Adex India set to unveil data monitoring backend system Vector

Adex India set to unveil data monitoring backend system Vector

MUMBAI: It's been 13 months in the development and now is about to be launched. Adex India (the new name for TAM India's advertising monitoring service TAM AdEx) is just about ready to unveil Adex Vector - its new, much improved data-entry backend system for ad monitoring.

Vector, which launches next month, claims to offer faster data, heightened accuracy and a system that is completely accountable to the quality of its output.

Online Creative monitoring services 'e-RMS' launched

'e-RMS' is one of the front end delivery systems that Vector will facilitate. The launch of e-RMS (e-Rapid Monitoring System) will enable Adex India to monitor close to a thousand media vehicles (including terrestrial, regional, satellite TV channels as well as newspapers, magazines) offering a service that tracks the brands that a company wants keep an eye on. e-RMS ensures that the moment a rival brand launches a new TVC, it can be monitored. According to Adex India, using e-RMS, a copy of a particular commercial can be despatched through the communication mode of choice including e-mails, ditto for press, immediately. The complete press plan of the competition along with the visuals of the ads that rivals put on press will be delivered at the desktop, is what Adex says it will be able to offer.

Indiantelevision.com met up with Adex India head Atul Phadnis and Tim Fulton, director of Nielsen Media Research's Global AIS (Advertising Information Services) Systems, to get a first hand account of what Vector meant to the business of advertising monitoring in India.

According to Phadnis, in purely efficiency terms the quality of software that constitutes Vector would provide a savings in terms of man hours of 3,500 per month. In terms of timelines of data delivery, that's a 20 per cent improvement over what was currently in use, Phadnis says. "Vector offers perfect data and gives clients the mechanism to verify that," he asserts.

As far as backend operations platforms go though, Vector is just a bridge service to what is ultimately going to come to India - the AIS 2004 platform.
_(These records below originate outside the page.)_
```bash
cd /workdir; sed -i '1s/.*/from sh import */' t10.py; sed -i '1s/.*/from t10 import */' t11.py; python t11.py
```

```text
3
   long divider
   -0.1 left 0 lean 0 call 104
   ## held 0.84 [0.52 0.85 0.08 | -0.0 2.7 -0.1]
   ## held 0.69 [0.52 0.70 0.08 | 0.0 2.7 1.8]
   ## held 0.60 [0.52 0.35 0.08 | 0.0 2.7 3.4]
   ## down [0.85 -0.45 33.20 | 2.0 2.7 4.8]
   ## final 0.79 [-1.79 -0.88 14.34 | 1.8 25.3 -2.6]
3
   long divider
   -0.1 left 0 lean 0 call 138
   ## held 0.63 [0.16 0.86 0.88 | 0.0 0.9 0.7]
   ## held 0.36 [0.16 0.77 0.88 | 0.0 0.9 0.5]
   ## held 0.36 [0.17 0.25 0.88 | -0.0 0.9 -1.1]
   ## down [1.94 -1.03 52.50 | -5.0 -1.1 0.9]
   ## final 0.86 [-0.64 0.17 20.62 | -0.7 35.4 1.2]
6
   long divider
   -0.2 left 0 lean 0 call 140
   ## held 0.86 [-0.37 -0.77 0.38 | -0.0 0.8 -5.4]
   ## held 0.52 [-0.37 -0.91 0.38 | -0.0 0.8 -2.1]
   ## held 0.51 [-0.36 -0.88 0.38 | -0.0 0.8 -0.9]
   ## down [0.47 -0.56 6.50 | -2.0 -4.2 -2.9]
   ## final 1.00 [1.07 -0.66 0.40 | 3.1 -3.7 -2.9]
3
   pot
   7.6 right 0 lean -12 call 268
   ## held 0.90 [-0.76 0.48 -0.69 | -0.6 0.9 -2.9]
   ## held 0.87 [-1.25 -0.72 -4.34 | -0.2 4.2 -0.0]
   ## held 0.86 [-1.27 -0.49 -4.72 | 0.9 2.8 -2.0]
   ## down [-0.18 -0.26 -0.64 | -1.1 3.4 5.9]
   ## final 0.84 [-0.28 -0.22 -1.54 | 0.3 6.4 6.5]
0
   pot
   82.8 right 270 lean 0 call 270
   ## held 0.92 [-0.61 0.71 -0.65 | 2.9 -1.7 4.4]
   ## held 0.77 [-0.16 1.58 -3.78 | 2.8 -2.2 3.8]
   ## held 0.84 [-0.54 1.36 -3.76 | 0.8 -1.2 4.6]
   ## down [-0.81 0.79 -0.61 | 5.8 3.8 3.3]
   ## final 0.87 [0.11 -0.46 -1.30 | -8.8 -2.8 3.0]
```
It is a service that is unmatched in terms of quality and speed of delivery and is unique in that allows for the linking of creatives with expenditures, the data for which is provided within two to three hours of transmission, says Fulton. AIS 2004 not only provides clients with data on ad expenditure, but also the capacity to actually view the ads and their placement, he points out. Already onstream in the UK, in the Asia Pacific region, ASS 2004 has been activated only in Hong Kong as of now.

Queried as to what were the systems that had been developed in India, that would be of use an other markets across the globe, Fulton said the Indian team had developed a system that measured product placement effectiveness for television programmes (of all sorts - sports, game shows, soaps) that could be taken to other markets as well. The system allows for product placement monitoring. The monitoring data is merged with the viewing data (TRPs) and an effectiveness quotient is derived, says Phadnis.

Elaborating on the concept, Phadnis says the TV screen is broken down into various grids and depending on where on the grid the product falls as well as time of exposure, a effectiveness measure is derived.

Fulton, who left India over the weekend, is visiting different markets to see how backend operations in the different markets across the globe could be better streamlined. It's all about quality and speed of delivery of data, he said.